Lizzylou · 17/11/2007 11:53

Gawd! I could have written that op, Pruners!
My parents divorced when I was 10 and until this march hadn't really had a decent (by this I mean no shouting/verbal abuse) conversation since! Graduation/my Wedding/Births of mys DS's, all were a nightmare! They both live 100 miles+ away and since I moved up here 8 years ago I have lost touch with old friends back home as the logistics of trying to keep everyone happy on visits home and then try and see mates meant I missed out. I have put my foot down and only have one party for the DS's.

If we can sell our house next year (x fingers) we will be moving to NZ so finally I may have solved the problem (altho month long visits from them and the PIL's do worry me!), albeit in a fairly drastic way!

NoNameToday · 17/11/2007 13:39

We must be very civilised in our family.

We divorced when the girls were 14 and 19, neither of us remarried, although at different times, we have had 'friends'.

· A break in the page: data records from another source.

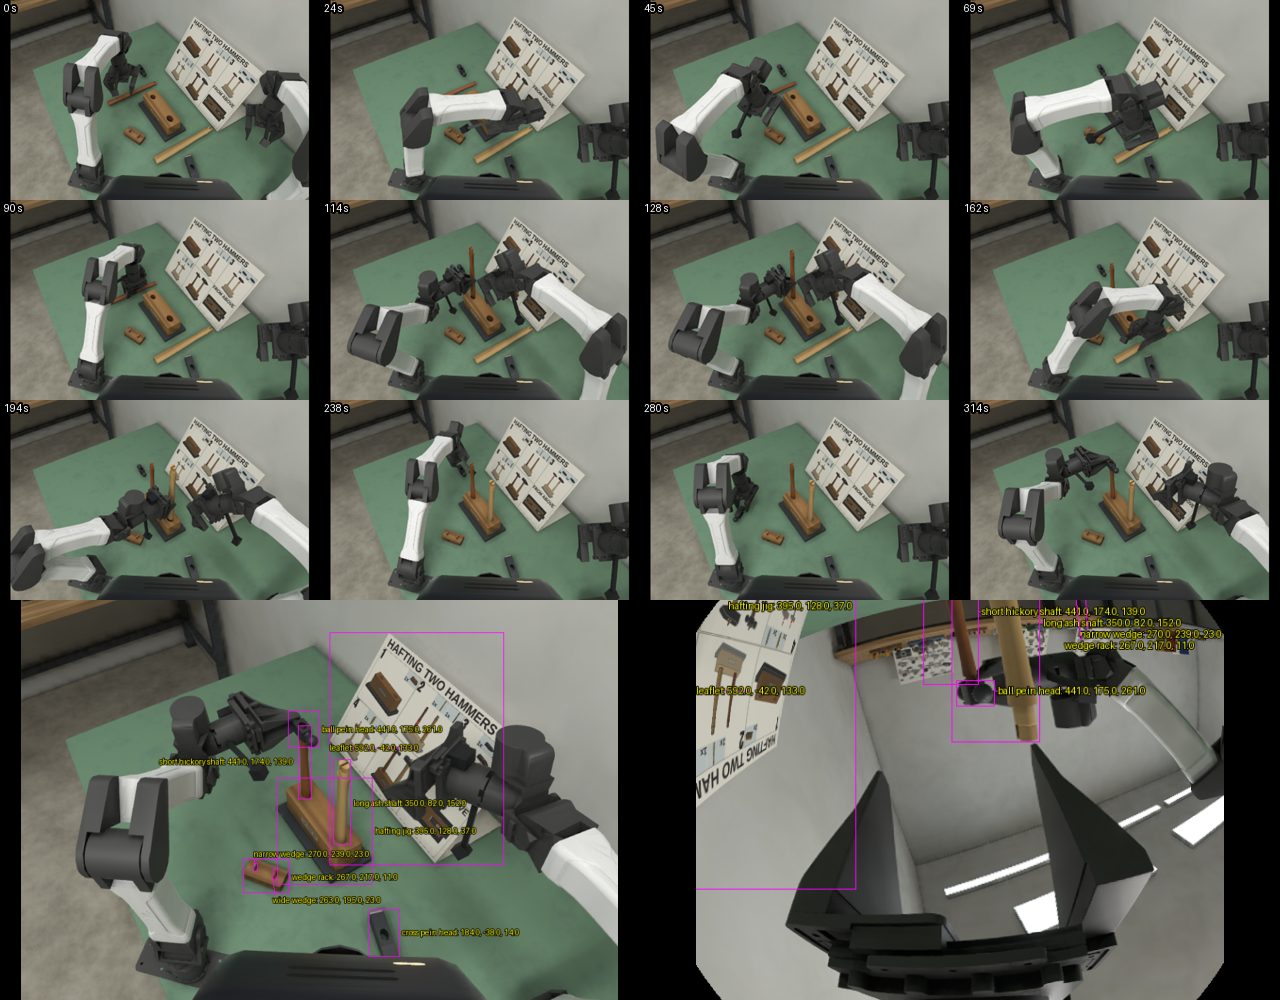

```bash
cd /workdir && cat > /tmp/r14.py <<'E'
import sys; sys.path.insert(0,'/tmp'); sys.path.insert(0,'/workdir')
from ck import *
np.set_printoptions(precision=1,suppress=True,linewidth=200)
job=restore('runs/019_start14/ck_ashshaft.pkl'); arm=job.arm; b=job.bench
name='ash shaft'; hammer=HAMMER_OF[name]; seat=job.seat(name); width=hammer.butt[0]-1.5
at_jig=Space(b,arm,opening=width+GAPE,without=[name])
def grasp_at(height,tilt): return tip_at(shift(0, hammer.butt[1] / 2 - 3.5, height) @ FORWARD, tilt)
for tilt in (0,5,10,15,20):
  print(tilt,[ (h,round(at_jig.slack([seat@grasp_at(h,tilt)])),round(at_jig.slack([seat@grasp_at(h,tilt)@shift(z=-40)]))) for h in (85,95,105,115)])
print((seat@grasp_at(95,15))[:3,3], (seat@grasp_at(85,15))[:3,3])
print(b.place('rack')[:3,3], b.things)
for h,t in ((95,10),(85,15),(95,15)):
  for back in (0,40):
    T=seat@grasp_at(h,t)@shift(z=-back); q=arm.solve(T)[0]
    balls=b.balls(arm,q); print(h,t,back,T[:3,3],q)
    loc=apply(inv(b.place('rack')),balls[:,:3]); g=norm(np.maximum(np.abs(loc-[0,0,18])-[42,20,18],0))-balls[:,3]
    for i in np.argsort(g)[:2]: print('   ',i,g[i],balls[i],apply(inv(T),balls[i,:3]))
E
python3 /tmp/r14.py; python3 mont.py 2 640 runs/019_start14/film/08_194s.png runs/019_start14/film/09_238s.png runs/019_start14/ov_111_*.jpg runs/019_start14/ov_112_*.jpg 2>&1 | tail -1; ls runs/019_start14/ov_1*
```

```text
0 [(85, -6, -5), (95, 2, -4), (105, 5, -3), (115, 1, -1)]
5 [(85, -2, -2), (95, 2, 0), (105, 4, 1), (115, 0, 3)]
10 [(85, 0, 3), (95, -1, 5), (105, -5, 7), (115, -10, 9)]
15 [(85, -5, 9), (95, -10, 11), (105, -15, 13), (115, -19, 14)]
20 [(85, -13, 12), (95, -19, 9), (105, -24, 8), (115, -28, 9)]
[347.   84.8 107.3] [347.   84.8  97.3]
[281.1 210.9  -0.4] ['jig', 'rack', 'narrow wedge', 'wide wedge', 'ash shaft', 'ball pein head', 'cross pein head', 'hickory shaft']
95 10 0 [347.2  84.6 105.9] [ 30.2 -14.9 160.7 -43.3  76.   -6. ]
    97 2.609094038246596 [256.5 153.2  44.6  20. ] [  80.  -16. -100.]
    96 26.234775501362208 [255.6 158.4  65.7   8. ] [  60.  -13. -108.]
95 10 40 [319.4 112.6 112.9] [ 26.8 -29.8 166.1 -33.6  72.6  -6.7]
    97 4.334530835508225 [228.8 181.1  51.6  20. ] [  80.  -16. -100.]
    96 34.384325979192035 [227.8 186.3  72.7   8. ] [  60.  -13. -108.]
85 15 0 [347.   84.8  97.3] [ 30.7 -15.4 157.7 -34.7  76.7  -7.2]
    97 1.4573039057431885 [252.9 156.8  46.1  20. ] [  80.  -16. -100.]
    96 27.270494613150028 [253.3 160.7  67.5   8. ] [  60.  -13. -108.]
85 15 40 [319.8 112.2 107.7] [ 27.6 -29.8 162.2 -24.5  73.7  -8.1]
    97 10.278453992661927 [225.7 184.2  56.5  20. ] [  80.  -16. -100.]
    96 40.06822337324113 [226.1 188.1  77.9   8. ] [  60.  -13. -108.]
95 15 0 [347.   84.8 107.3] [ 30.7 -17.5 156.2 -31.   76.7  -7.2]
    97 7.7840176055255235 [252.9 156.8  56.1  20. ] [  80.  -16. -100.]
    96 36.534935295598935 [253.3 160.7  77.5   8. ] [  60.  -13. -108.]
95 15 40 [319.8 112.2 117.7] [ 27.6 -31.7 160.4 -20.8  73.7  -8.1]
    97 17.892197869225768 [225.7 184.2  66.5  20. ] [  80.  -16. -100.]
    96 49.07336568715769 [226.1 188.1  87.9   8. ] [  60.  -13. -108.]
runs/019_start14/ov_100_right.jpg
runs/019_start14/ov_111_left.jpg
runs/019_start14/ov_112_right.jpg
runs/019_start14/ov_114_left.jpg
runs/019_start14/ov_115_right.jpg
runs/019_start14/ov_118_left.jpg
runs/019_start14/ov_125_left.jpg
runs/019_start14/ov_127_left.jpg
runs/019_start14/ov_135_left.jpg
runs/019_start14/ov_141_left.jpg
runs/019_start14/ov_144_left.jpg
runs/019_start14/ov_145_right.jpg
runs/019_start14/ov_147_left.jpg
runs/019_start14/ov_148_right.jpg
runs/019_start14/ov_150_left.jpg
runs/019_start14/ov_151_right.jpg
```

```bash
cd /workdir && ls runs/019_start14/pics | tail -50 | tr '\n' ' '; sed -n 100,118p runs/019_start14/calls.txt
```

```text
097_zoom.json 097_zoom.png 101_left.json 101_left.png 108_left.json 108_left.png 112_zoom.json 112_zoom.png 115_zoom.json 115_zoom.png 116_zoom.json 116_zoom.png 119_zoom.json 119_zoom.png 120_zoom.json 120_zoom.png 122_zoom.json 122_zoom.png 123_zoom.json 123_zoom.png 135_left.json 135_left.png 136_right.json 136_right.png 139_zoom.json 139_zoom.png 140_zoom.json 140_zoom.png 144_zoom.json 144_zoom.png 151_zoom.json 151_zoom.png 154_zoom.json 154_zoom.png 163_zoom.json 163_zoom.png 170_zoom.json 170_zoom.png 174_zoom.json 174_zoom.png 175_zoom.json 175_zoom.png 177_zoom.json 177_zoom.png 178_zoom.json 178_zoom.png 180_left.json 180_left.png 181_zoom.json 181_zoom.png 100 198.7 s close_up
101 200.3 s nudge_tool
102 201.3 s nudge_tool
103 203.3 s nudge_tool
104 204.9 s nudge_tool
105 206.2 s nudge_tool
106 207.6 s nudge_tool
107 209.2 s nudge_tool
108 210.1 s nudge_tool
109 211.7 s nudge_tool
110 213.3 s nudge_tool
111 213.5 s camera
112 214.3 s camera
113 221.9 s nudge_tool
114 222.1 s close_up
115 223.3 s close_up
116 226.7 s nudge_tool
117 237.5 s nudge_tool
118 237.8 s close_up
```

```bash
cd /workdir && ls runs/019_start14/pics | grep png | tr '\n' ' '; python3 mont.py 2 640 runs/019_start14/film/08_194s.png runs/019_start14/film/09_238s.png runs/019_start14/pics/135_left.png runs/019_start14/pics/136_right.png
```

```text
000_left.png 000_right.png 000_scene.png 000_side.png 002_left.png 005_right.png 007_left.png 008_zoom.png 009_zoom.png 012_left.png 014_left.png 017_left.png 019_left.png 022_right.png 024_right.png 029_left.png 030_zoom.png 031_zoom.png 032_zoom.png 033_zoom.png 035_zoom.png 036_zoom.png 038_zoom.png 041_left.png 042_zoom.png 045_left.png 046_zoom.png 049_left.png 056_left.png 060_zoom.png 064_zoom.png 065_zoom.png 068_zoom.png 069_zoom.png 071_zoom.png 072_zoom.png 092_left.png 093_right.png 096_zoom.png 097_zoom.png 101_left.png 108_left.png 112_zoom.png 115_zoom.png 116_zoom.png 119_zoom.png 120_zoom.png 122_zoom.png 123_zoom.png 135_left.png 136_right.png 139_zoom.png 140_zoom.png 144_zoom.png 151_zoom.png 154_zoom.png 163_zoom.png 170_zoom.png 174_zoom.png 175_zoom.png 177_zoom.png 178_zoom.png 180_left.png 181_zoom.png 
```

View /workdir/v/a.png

We attend functions together, have been on holiday together and remain on very good terms with our various in-laws.

Ex has, along with current lady friend stayed over the weekend following a family party.

Numerous people have commented on what a close family we all are.

MissLapinToYou · 17/11/2007 13:47

God yes Pruners. We don't have the competitiveness, but otherwise the same. And then the inlaws as well .

I'm my Mum's only child (but not my Dad's) so then you add into that the guilt of wanting have Christmas just with my own little family... argh!

Thankfully Mum and Dad are quite civilised, and Mum and StepMum get along, so often we just all get together on Boxing Day.

NAB3littlemonkeys · 17/11/2007 13:48

Why is it divorced parents start acting like children?

I would do what I wanted and they would have to fit in tbh. It has been long enough!

michymama · 17/11/2007 14:33

Well, I have to say things worked out ok for me. My mum and dad divorced when I was 8, they tried to keep the nastiness away from me and I visted dad every weekend. When I was 17 I got became a bit of a rebel and mum and dad joined forces to try and get me to turn my ,ife back round. They became friends and it was great. It helped that my stepdad and dad got on vey well and my dads family have never said a bad words against my mum and still treat her like one of the family. My wedding was a great ,mix of mum and dads family, mum, dad and step dad were all involved in the plans and dad walked my down the aisle with my step dad and sister in front of us. My dad died 6 years ago and my last weekend with him was actually at mums house, all of us having sunday dinner together and playing cards afterwards.